I'm using XMP profile set to 9-9-9-27 at 1.65v as of now. My questions are- how much risky would it be to simply change RAM frequencies to 1866MHz and leave everything else alone? Can eventual BSOD really corrupt the OS? If I succesfully manage to boot into the OS should I run some kind of test like SuperPI? How dangerous would the eventual test BSOD be then?

Best regards
 

naaczej

Commendable
Mar 19, 2016
6
0
1,510
I'm not planning to increase the voltage any higher. It is my default XMP profile. I just want to know what is the risk of increasing the frequency, without touching anything else.
 


Risk is system instability and an inability to boot. I personally wouldn't bother, memory speed doesn't affect games all that much. Instead, simply lower the graphics settings, because you're probably hitting vram limits rather than CPU ones
 

naaczej

Commendable
Mar 19, 2016
6
0
1,510
Not at all, my VRAM usage doesn't exceed 3GB in The Witcher 3. Have you watched DF video that I have mentioned? 10-15% performance boost resulting from using faster RAM I wouldn't call "all that much." In MSI afterburner I can definitely see 100% CPU usage on the graph (http://imgur.com/aLCJbSK).
 


I don't care about some random video, I'm telling you from experience (and a dozen well set up experiments from various reviewers, http://www.anandtech.com/show/4503/sandy-bridge-memory-scaling-choosing-the-best-ddr3/6) that RAM speed will generally not affect your system performance by much. Hell, from 1333MHz to 2133MHz you'll get ~1% improvement in games, and ~10% in memory limited things (7zip compression, etc)
 

naaczej

Commendable
Mar 19, 2016
6
0
1,510
The tests you are referring to are from 2011. There were last gen games all around back then. Current gen games greatly benefit from faster RAM which is proved by DF's experiments. This affects Skylake platforms especially, though older platfroms benefit as well. I wouldn't call their professional analyses random.
 


You did realize that link also had direct tests to things other than games that are far more computation heavy ? One video from one company that doesn't even do real hardware reviews is not a reason to potentially burn out your CPU.

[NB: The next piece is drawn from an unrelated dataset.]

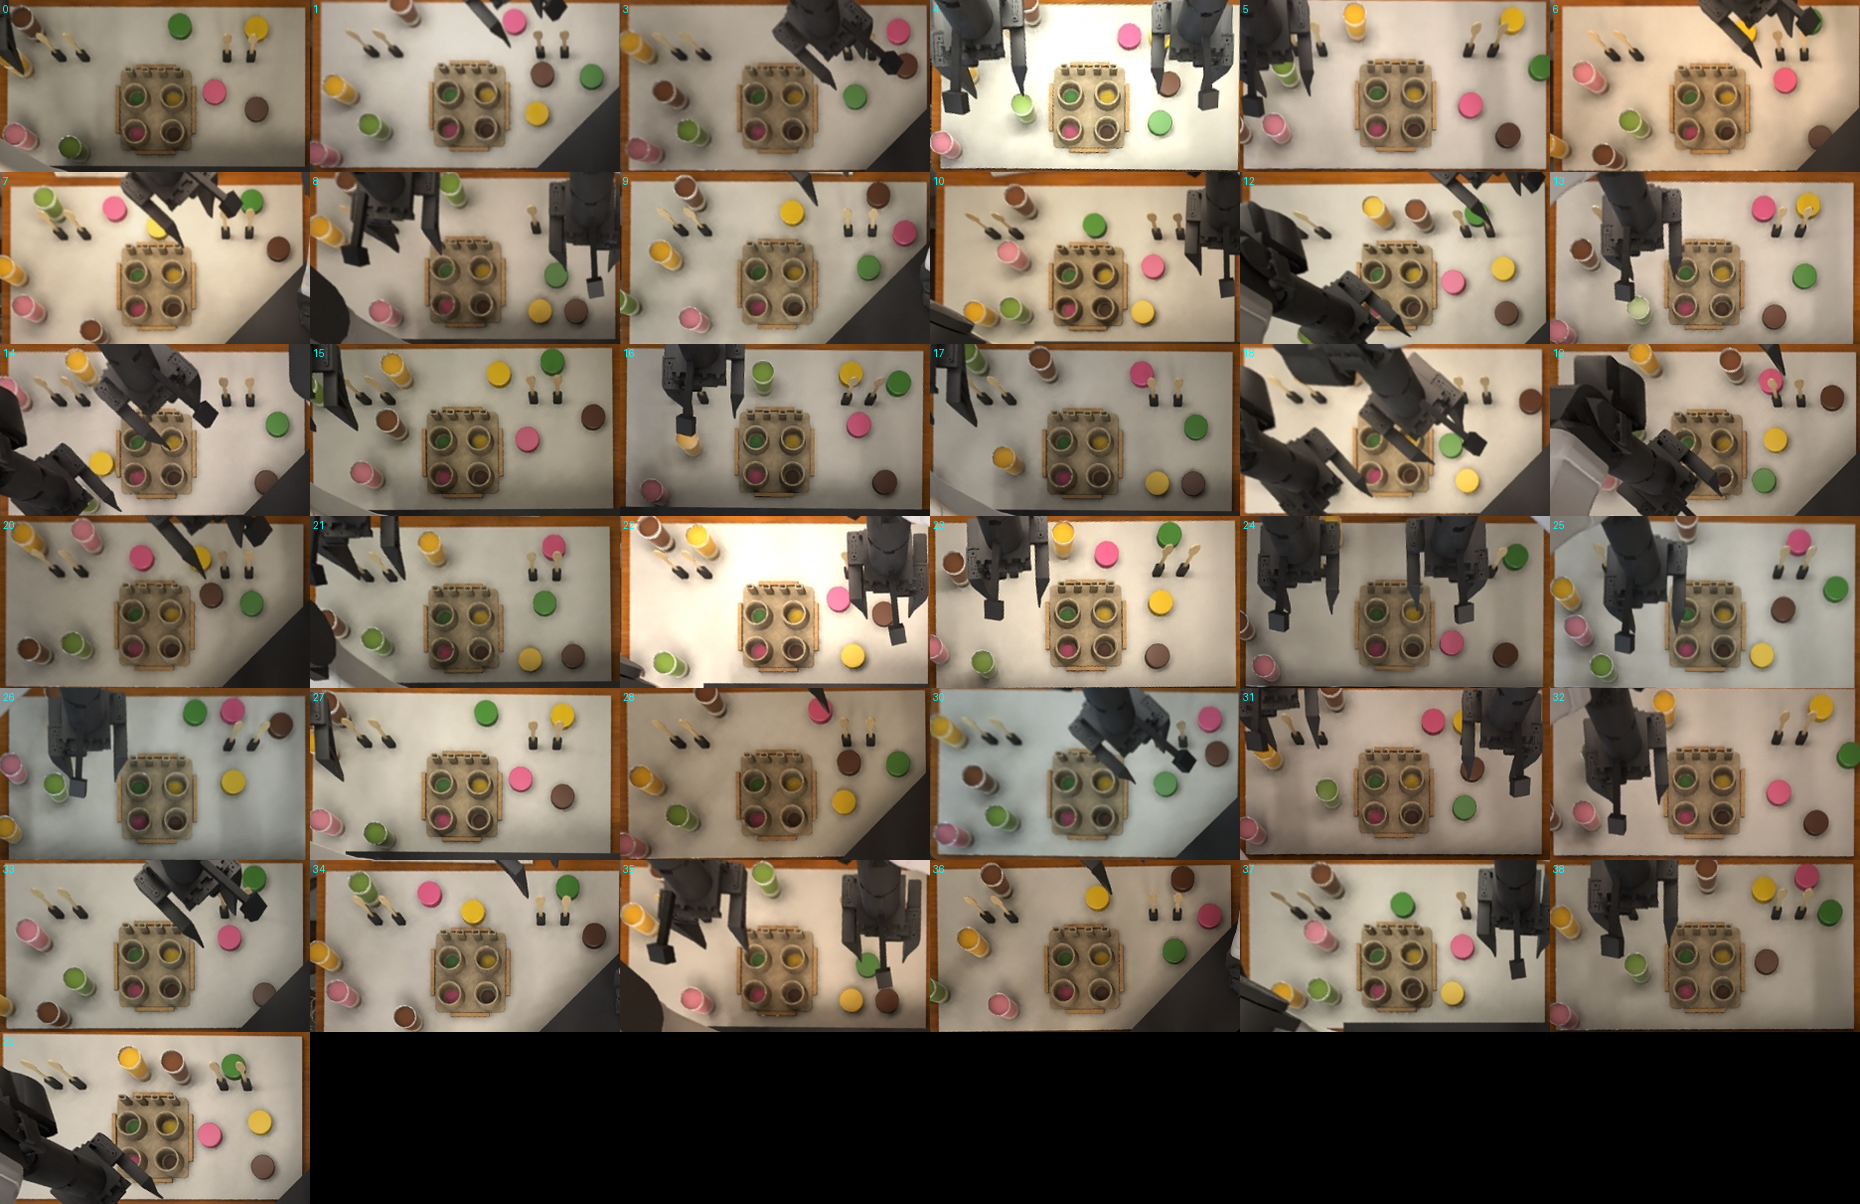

http://www.eurogamer.net/articles/digitalfoundry-2016-is-it-finally-time-to-upgrade-your-core-i5-2500k <-- that's the full article, and when you read that it's clear that their settings are NOT normal and their tests done in a non-repeatable way

But lets get back to the topic, you can try changing the clock speed, but most likely you will not be able to achieve stable clocks without boosting voltage and making the timings a bit sloppier. Do NOT raise the voltage at all, you are already at the maximum safe voltage (1.65V). If you can't get stable timings on that voltage, buy newer memory or just give up
 

naaczej

Commendable
Mar 19, 2016
6
0
1,510
Thanks for the discussion. I've decided to play it safe and just ordered these babies as they are really dirt cheap right now: http://www.gskill.com/en/product/f3-2133c9d-8gab. Hope I can squeeze out some more performance out of my old rig.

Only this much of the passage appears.